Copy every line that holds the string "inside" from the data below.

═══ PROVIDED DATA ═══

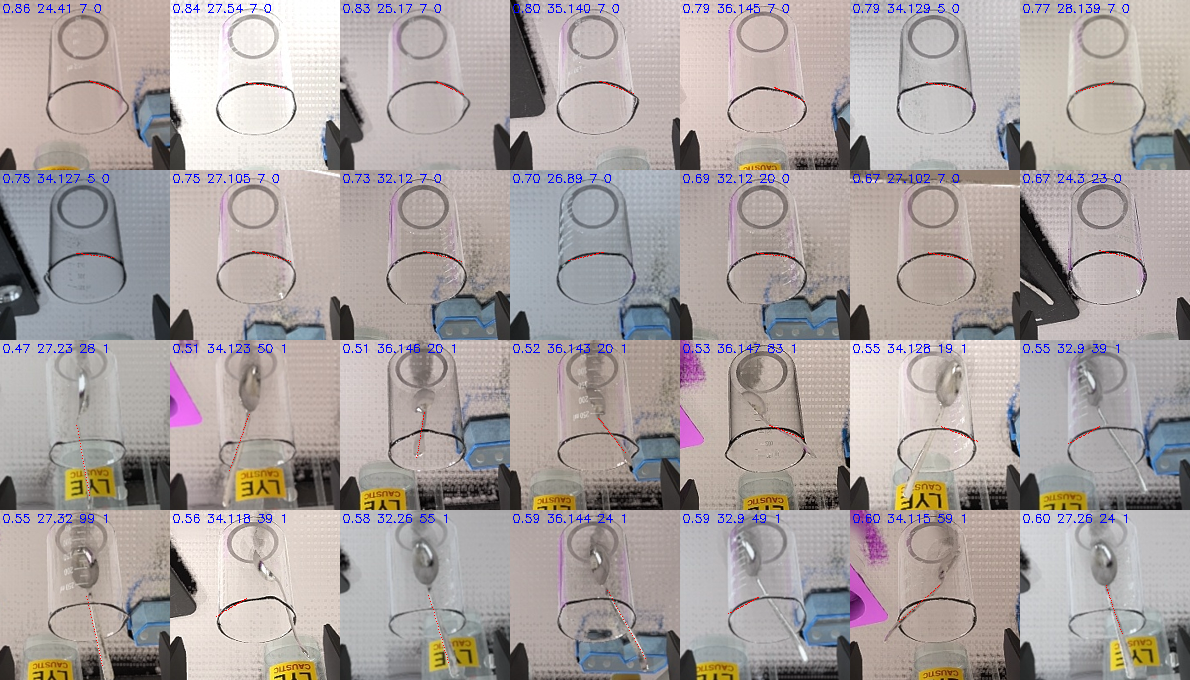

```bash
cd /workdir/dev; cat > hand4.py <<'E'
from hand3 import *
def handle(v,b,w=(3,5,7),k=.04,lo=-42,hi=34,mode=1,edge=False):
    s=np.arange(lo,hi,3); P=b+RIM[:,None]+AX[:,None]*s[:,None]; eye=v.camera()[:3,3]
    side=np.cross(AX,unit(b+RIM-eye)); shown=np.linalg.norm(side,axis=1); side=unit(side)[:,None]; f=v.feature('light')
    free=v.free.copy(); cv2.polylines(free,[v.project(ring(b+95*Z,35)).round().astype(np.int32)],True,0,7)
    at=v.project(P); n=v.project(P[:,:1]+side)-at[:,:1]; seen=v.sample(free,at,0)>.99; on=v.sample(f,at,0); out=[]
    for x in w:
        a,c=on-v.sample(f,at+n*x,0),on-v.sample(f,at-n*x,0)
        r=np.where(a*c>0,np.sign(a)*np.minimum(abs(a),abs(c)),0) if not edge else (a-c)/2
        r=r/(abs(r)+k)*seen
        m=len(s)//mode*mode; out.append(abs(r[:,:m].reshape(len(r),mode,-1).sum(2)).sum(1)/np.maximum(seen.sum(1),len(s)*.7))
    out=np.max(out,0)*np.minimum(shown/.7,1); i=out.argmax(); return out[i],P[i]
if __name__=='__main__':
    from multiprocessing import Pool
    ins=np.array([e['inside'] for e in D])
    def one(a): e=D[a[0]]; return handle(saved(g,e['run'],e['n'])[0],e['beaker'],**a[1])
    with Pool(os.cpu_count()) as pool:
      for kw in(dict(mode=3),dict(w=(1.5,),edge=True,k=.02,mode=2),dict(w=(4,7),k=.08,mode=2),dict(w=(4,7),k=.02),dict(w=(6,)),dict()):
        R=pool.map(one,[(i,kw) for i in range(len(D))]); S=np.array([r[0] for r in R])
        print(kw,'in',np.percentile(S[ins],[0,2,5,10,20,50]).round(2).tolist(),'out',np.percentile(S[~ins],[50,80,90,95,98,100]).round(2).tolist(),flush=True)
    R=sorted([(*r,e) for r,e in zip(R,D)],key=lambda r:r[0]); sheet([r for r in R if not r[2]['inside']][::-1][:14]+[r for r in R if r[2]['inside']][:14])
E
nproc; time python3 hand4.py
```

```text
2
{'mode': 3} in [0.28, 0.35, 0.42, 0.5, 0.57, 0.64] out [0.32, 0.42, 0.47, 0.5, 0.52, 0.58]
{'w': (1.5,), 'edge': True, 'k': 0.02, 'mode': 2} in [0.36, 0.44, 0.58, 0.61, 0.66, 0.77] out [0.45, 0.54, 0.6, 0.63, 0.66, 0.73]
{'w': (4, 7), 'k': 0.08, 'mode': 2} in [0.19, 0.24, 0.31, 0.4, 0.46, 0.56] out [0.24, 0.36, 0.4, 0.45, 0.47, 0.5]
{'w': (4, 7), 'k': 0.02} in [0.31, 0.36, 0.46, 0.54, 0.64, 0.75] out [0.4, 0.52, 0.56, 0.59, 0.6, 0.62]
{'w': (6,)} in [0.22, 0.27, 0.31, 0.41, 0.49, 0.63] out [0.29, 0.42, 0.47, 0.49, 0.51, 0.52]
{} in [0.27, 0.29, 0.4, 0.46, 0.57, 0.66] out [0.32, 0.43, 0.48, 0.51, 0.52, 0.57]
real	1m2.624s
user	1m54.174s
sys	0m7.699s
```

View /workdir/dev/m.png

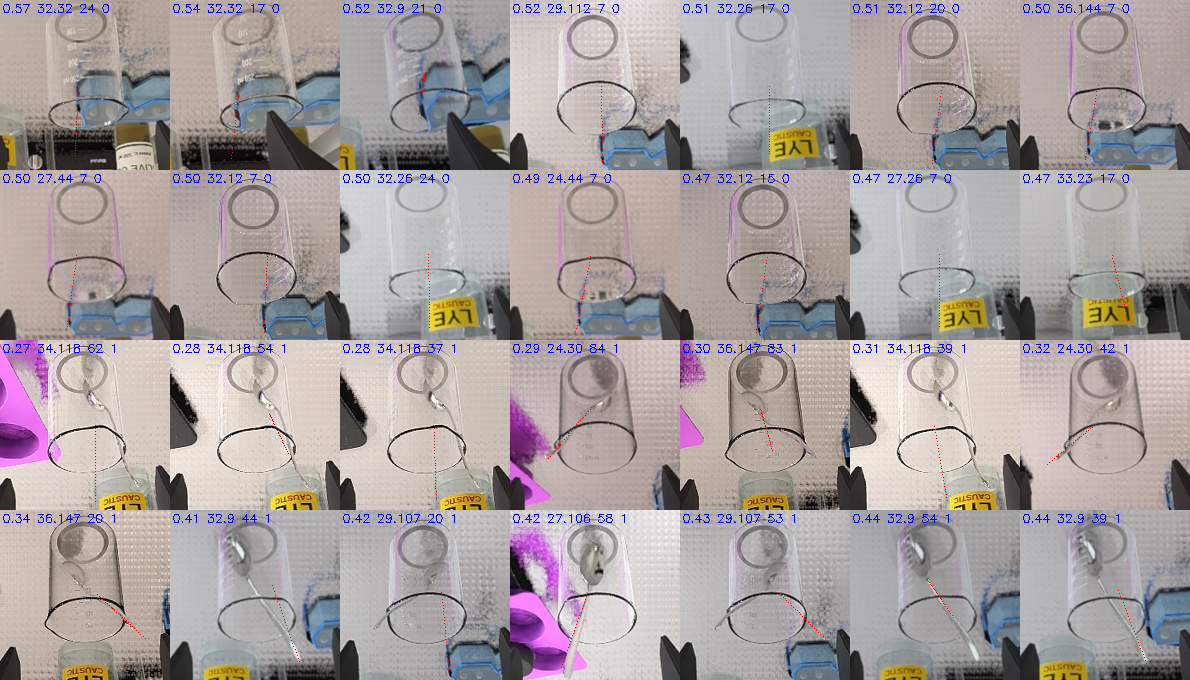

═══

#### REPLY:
    ins=np.array([e['inside'] for e in D])
    R=sorted([(*r,e) for r,e in zip(R,D)],key=lambda r:r[0]); sheet([r for r in R if not r[2]['inside']][::-1][:14]+[r for r in R if r[2]['inside']][:14])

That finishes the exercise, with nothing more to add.